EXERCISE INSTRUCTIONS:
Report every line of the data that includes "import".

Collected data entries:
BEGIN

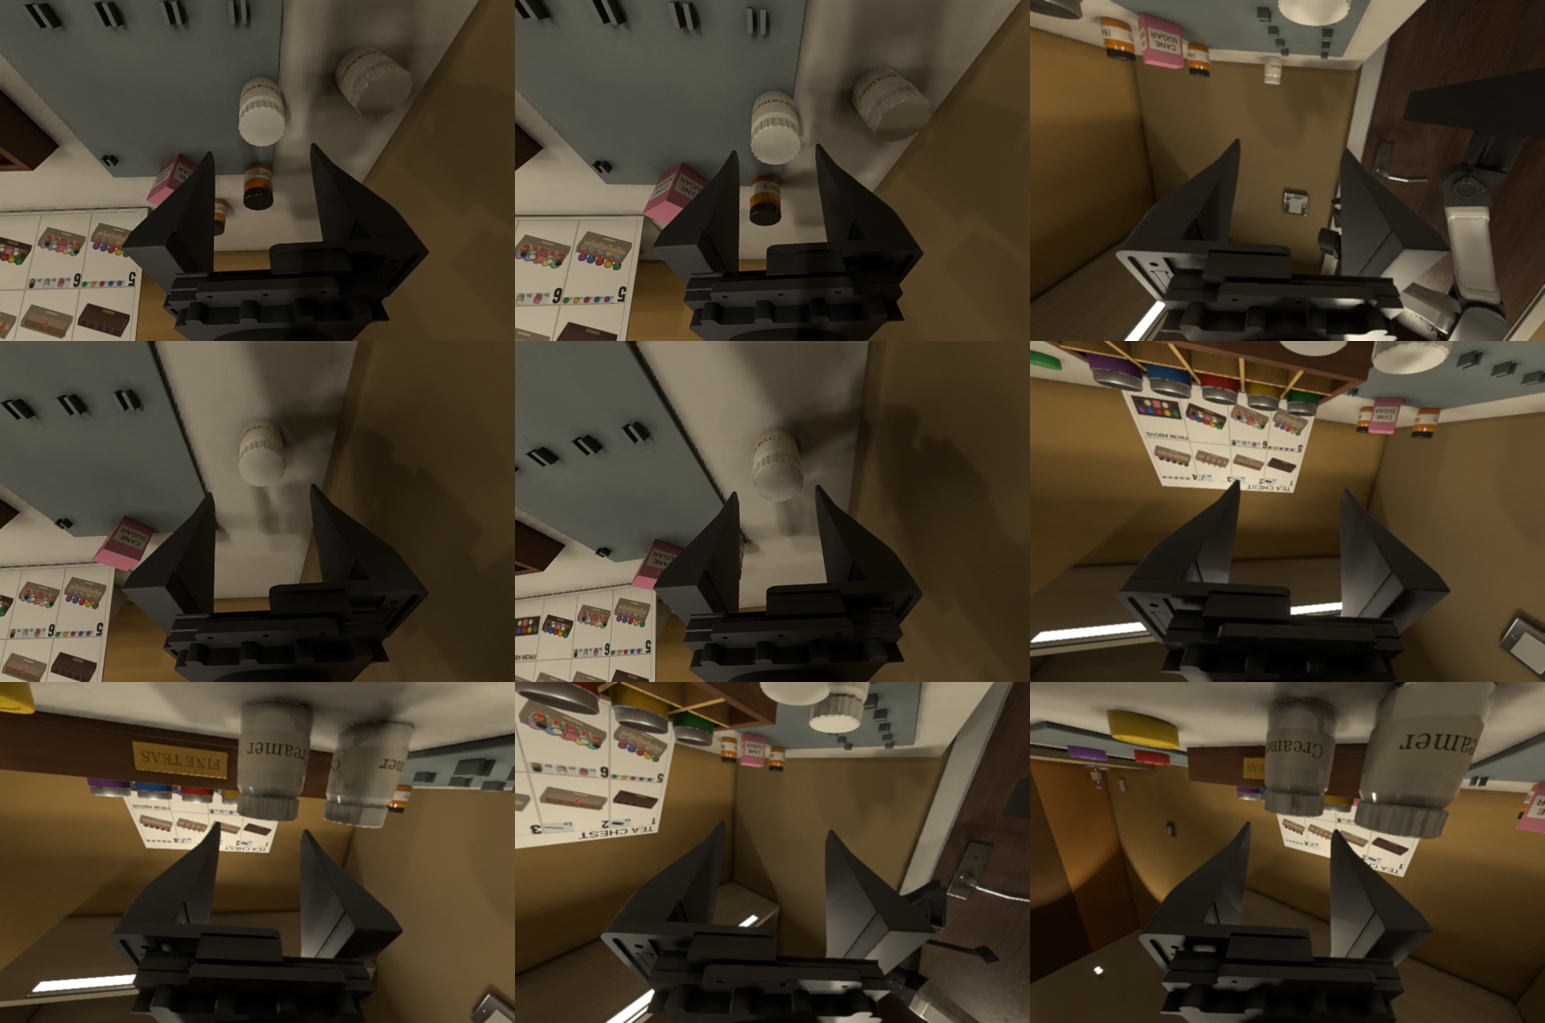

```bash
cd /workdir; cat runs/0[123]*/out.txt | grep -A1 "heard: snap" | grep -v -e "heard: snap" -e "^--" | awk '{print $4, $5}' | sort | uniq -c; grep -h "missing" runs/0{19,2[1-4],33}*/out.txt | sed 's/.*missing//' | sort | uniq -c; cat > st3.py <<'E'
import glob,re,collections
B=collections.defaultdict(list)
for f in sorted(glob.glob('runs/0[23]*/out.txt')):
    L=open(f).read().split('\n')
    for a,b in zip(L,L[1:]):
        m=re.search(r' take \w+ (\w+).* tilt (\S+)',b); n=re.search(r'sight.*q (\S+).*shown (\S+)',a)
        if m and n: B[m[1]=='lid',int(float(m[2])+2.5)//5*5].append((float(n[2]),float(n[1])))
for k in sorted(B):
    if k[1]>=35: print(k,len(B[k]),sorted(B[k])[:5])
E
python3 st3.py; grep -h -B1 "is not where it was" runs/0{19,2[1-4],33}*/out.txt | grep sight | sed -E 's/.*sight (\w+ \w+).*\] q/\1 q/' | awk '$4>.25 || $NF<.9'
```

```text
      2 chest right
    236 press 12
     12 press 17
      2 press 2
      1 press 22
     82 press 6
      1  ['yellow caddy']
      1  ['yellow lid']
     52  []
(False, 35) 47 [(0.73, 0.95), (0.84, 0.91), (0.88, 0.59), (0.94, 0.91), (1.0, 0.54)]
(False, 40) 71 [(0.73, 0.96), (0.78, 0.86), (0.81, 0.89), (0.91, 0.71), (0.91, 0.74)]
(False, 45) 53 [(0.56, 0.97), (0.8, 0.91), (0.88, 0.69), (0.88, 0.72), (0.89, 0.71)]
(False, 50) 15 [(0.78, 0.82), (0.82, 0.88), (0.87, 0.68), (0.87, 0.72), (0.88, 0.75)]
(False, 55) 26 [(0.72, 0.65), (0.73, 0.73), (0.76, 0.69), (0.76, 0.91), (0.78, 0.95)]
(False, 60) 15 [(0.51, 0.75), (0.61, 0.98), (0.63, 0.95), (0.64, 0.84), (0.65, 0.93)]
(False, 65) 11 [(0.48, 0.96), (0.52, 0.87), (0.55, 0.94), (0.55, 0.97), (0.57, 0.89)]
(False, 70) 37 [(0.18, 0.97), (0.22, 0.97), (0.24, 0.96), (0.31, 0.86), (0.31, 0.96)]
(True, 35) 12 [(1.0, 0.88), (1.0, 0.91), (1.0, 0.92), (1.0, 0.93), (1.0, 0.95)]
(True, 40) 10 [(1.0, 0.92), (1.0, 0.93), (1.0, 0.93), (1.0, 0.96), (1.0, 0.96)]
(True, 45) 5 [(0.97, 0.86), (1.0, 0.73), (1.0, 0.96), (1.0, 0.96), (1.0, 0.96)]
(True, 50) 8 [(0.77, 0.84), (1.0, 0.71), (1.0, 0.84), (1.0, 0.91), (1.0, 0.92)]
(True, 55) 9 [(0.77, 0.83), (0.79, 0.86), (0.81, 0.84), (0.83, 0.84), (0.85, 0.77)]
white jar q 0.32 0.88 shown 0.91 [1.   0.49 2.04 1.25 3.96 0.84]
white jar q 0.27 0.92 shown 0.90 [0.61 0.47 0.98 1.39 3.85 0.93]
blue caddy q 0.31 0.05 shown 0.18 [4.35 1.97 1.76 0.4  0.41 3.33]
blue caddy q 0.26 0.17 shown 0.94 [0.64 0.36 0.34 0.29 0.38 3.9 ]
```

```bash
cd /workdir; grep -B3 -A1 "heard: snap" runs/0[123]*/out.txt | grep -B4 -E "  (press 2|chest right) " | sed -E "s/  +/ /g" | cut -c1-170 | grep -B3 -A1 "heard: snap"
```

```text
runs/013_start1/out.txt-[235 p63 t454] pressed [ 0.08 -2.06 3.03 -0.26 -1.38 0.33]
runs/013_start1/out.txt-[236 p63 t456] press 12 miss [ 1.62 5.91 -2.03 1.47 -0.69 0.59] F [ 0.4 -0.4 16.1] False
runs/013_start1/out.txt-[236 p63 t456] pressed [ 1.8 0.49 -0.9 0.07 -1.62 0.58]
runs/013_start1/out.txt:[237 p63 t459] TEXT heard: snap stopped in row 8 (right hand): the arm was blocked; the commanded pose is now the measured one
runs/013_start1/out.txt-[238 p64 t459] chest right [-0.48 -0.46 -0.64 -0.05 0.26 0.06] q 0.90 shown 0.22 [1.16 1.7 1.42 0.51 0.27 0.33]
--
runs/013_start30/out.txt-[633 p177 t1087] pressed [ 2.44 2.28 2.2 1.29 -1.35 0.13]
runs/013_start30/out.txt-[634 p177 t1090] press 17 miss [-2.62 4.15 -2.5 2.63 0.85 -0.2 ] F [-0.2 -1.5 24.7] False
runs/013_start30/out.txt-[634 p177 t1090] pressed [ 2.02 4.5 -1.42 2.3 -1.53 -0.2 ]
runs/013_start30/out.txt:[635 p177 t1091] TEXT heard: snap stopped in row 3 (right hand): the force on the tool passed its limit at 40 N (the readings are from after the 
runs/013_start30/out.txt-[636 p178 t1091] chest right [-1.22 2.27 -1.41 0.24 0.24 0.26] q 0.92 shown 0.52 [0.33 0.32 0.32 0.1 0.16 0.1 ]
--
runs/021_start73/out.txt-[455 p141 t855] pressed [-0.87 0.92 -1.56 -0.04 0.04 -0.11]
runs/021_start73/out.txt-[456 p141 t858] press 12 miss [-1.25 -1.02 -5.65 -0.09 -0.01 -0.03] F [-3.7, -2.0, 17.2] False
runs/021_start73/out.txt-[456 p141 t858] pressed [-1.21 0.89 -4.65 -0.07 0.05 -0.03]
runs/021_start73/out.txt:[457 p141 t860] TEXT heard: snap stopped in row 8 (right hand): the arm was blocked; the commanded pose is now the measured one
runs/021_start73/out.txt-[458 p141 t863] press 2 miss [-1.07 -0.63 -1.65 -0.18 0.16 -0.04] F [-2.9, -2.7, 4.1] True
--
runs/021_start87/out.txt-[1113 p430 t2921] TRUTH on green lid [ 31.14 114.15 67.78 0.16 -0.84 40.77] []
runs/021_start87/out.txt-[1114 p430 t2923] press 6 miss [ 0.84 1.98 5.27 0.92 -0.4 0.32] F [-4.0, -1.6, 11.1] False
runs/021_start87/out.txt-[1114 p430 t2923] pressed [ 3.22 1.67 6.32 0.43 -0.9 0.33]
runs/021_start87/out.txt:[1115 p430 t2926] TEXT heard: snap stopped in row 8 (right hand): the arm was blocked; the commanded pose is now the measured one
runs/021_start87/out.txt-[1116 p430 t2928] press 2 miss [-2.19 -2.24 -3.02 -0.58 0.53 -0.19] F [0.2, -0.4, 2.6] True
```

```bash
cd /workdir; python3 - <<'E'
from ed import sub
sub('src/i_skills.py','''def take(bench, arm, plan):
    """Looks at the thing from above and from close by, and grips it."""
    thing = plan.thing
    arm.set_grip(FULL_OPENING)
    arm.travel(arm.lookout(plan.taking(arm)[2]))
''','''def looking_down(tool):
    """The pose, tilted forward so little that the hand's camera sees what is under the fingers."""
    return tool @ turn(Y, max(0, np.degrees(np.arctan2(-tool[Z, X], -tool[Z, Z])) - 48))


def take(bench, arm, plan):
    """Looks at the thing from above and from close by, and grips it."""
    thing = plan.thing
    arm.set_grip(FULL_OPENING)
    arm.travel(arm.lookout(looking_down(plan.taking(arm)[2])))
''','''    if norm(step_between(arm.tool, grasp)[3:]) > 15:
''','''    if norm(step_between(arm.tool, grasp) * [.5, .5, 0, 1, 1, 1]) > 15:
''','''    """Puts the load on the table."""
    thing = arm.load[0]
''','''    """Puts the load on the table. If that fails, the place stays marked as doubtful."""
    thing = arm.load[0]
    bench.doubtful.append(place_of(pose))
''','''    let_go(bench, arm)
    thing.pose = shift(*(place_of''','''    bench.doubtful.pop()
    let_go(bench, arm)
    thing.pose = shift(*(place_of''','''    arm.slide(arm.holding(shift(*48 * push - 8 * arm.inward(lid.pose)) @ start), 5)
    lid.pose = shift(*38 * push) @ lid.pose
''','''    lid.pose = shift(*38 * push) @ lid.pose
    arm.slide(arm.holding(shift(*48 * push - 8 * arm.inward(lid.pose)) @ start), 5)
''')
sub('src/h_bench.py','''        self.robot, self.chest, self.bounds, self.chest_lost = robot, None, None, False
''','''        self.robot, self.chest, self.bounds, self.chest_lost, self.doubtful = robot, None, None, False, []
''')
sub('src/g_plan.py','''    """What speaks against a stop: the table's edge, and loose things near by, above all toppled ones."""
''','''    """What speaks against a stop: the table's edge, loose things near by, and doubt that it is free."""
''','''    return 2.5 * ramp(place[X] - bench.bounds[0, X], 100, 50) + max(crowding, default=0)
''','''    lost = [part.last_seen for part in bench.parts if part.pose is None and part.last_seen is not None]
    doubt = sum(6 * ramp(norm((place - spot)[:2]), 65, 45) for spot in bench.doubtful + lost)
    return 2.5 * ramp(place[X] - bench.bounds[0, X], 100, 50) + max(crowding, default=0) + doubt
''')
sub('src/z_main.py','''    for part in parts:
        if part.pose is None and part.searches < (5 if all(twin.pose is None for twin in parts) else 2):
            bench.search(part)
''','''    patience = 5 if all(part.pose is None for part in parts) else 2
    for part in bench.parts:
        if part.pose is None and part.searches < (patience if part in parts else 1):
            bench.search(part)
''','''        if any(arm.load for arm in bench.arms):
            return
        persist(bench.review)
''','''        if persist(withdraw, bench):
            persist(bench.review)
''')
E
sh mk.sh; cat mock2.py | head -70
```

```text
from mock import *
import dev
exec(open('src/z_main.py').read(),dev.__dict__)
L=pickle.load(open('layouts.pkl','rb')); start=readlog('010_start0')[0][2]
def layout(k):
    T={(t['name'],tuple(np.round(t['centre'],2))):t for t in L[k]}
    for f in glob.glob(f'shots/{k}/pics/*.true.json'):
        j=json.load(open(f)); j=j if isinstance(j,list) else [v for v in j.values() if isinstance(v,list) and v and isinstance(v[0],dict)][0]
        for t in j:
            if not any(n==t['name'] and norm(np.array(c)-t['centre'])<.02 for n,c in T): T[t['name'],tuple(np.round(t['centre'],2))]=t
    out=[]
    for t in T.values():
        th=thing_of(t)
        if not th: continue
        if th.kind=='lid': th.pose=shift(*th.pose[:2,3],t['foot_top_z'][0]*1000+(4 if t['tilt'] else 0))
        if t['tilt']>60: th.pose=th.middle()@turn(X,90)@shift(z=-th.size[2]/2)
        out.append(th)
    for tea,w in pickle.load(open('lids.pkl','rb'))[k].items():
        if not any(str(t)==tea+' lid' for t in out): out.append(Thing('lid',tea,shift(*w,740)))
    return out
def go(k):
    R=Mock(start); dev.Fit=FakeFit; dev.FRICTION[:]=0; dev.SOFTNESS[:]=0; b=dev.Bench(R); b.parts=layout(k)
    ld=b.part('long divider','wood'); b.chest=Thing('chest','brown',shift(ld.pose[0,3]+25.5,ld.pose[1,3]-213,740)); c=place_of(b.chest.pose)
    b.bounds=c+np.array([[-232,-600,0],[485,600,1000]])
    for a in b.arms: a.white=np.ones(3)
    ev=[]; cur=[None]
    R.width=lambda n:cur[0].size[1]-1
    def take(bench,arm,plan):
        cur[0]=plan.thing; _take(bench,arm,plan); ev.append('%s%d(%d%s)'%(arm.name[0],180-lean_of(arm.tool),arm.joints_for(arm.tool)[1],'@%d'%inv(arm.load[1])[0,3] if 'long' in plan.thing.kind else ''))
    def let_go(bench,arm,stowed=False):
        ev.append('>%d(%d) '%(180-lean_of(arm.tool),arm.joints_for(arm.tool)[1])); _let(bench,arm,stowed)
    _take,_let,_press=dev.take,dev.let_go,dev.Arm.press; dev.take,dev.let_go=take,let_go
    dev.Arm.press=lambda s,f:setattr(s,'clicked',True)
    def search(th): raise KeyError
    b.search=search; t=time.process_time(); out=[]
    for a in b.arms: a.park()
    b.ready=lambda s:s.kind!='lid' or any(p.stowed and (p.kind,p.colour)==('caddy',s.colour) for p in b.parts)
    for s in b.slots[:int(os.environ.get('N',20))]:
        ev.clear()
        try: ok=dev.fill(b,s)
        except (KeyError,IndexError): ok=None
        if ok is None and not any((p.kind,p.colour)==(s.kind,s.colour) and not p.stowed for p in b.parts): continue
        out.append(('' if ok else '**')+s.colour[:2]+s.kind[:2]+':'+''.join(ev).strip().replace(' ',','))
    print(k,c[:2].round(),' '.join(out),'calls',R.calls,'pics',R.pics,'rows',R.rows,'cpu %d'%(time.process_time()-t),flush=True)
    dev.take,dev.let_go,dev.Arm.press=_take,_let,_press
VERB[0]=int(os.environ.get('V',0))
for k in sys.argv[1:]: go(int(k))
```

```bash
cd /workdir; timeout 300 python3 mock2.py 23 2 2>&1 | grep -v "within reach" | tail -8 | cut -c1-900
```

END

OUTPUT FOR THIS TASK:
import glob,re,collections
from ed import sub
from mock import *
import dev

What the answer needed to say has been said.